Pond Fertilization: Ponds will be limed prior to filling at the rate determined necessary from following the general lime requirement (Boyd, 1994). DAP will be the sole source of P. Nitrogen will be provided at a rate determined to be optimal for this site and for warm season from previous CRSP research, probably about 20 kg N per ha per week. Nitrogen will be provided by DAP and urea.

Water Movement: Water required for irrigation is anticipated as follows: At 500 mm water added as irrigation, and 75 m² total plot area per treatment use 0.375 m³ or 375 liters per treatment. If furrows are used, more than double this amount will be needed. The current drip irrigation method recommended involves use of a 70-liter plastic barrel (cost $8 each) and hose pipe. The barrel can be filled by siphoning from the ponds. Given the total pond volume (3 ponds x 800 m2/pond x 0.8 m average depth = 1,920 m³), water use will be minimal.

Sampling: Water, soils, fish, and crops will be sampled in order to make nitrogen and phosphorus budgets for the pond/crop system. Data needed for N and P budgets will also serve to make water budgets.
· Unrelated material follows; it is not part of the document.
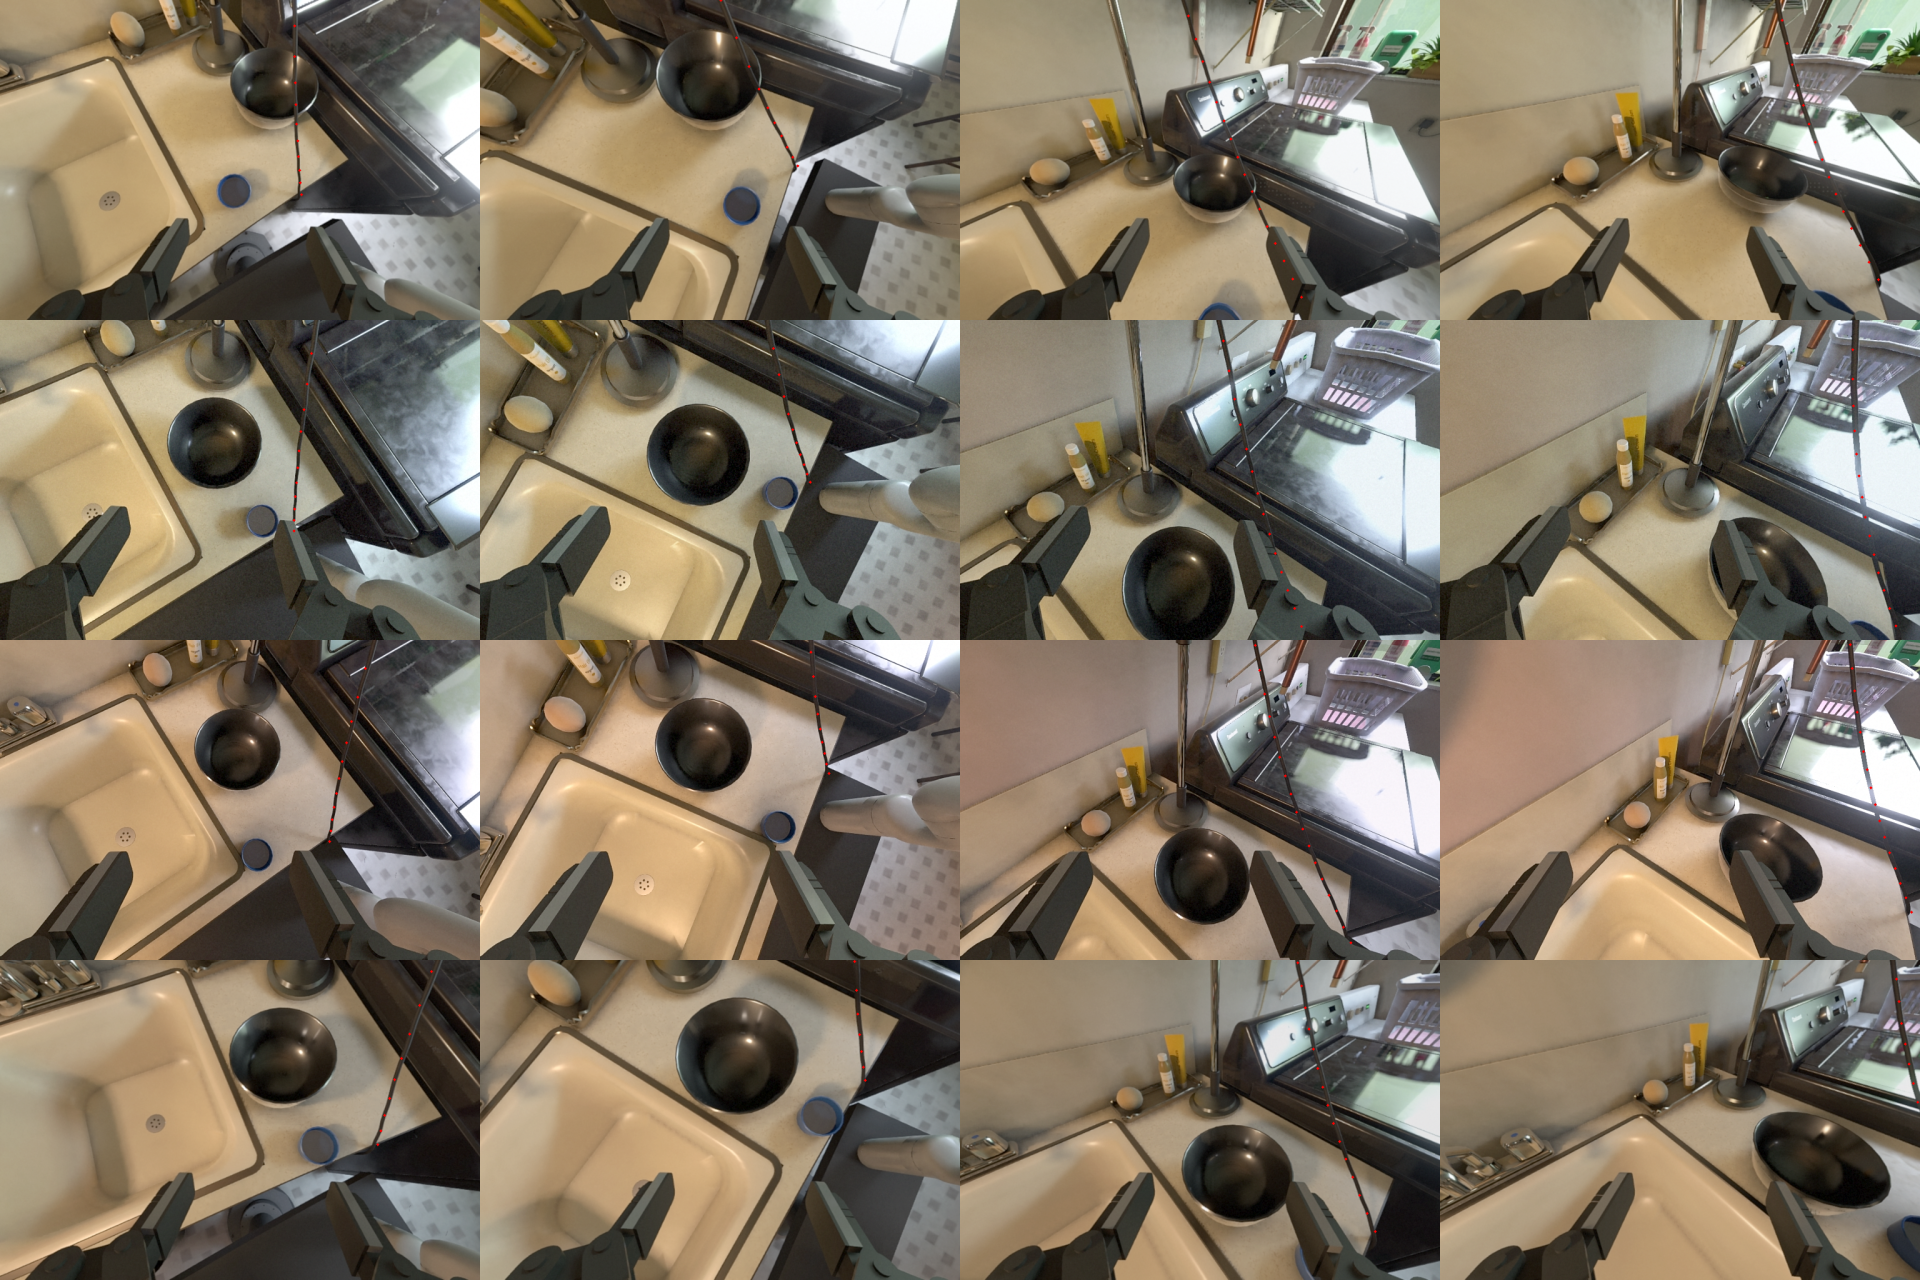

A complete weather station with dataloggers will be in place at the site to provide max and min air temperature, relative humidity, solar radiation (as PAR and watts), precipitation, and wind speed data. An evaporation pan is in use at Sagana station.

Fish sampling: Fish will be sampled by seine net at biweekly intervals to measure growth; approximately 10% of the initial stock will be seined up, counted, and weighed en masse. Ponds will be harvested by draining upon completion of the trial.

Concurrent greenhouse trials using different soils from Kenya will be used to assess effects treatments used in the field experiment could have on other soils. Water from the ponds will be used.

Regional Integration
Making water budget information available to policy makers is an area of activity recommended in the regional plan for Africa. The test crops are grown throughout southern, eastern and central Africa; maize is a staple from southern Africa to Kenya and soy is a rather new but promising crop being promoted by several agriculture programs. A soy irrigation scheme has just started about 30 km from Sagana. Soy is an important ingredient of animal feeds and its low production level has been a leading cause of high costing animal feeds in Africa.

Schedule
Pond filling and stocking will be done in early November 1998. It is anticipated that ponds will be drained after about 5 to 6 months (April 1999) Planting of crops will occur in October and crop harvest will be in January to February 1999. This schedule should provide the water necessary at the most critical times for crop production. The experiment will be repeated from May to October 1999. This is often not a rain-limited season but expectations are for a drought in 1999. Planting will be done in mid-May and harvest is usually in August. Report on first harvest due May 1999. Report on second harvests due February 2000.

References
Government of Kenya, 1996. National Development Plan 1997-2001. Government Printer, Nairobi, Kenya.